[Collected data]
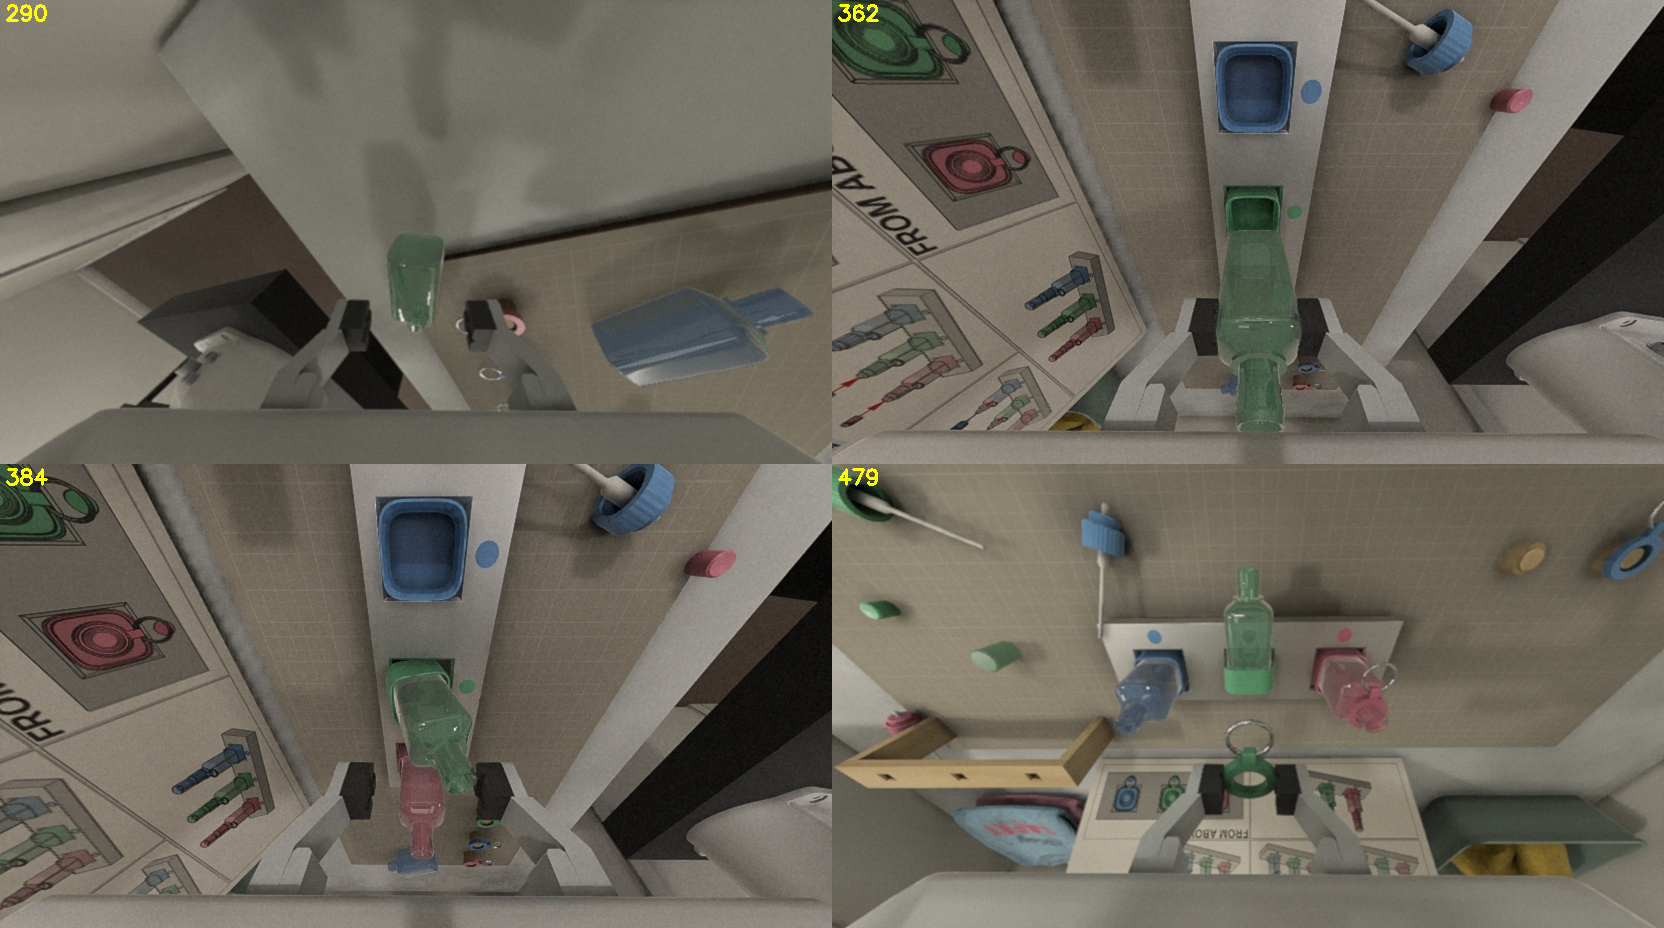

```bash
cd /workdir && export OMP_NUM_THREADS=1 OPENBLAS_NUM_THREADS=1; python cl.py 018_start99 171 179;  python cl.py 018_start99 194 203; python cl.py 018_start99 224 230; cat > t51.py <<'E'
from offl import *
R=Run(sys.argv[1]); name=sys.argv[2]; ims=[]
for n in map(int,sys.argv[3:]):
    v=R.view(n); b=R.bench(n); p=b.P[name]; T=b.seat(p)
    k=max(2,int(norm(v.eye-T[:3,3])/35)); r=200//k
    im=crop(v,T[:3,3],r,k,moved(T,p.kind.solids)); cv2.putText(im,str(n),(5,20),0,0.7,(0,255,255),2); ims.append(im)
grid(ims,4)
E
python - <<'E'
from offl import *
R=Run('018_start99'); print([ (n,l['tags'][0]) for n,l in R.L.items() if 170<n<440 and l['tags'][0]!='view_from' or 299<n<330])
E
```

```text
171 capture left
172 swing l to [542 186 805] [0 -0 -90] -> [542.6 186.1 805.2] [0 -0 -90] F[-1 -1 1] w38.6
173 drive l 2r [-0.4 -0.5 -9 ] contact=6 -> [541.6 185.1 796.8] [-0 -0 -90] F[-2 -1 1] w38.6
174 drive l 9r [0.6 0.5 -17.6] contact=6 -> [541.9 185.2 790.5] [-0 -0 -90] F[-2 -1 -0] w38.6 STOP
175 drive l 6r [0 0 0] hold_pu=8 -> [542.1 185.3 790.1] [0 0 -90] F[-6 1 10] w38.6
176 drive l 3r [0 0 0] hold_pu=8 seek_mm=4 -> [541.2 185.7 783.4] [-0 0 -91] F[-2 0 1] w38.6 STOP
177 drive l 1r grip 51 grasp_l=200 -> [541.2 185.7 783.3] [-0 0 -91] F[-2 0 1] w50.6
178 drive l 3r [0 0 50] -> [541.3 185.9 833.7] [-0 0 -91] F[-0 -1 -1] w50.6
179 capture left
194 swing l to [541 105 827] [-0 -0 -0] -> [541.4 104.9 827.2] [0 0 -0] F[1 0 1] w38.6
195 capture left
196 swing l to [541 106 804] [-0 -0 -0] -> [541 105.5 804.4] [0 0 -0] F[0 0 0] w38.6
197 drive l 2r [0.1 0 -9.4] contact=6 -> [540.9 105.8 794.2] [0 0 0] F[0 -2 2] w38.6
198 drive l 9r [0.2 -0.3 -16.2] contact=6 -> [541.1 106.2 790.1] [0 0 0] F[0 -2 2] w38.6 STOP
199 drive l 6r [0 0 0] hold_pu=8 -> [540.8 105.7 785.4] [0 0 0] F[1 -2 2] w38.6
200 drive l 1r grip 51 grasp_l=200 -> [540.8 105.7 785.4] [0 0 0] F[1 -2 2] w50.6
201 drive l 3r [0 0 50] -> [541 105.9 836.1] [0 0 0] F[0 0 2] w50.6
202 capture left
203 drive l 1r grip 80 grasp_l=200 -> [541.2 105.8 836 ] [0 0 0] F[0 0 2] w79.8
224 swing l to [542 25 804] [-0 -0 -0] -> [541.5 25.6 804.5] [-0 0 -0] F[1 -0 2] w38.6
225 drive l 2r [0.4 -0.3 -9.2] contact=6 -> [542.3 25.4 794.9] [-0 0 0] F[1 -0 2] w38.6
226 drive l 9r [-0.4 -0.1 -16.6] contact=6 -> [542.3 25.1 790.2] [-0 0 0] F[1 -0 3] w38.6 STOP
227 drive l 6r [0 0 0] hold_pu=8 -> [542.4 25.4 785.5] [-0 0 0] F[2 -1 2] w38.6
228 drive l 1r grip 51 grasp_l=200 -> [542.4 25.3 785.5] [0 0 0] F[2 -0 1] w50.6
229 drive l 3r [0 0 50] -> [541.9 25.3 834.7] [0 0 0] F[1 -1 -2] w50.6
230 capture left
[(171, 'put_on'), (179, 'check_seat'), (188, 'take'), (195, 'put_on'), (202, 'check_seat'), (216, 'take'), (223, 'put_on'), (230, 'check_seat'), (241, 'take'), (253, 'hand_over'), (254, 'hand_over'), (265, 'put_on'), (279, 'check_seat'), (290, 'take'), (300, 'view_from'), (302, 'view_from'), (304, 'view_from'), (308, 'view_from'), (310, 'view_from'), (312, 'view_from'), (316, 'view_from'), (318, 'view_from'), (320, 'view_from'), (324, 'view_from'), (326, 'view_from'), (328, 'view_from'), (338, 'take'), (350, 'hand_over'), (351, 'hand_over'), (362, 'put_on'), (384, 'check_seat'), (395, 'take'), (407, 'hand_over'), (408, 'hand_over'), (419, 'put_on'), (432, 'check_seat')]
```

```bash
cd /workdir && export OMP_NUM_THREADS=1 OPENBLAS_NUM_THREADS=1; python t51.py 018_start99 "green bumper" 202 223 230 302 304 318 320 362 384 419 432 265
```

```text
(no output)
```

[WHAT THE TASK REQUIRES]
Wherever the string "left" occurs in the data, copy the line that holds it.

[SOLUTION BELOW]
171 capture left
179 capture left
195 capture left
202 capture left
230 capture left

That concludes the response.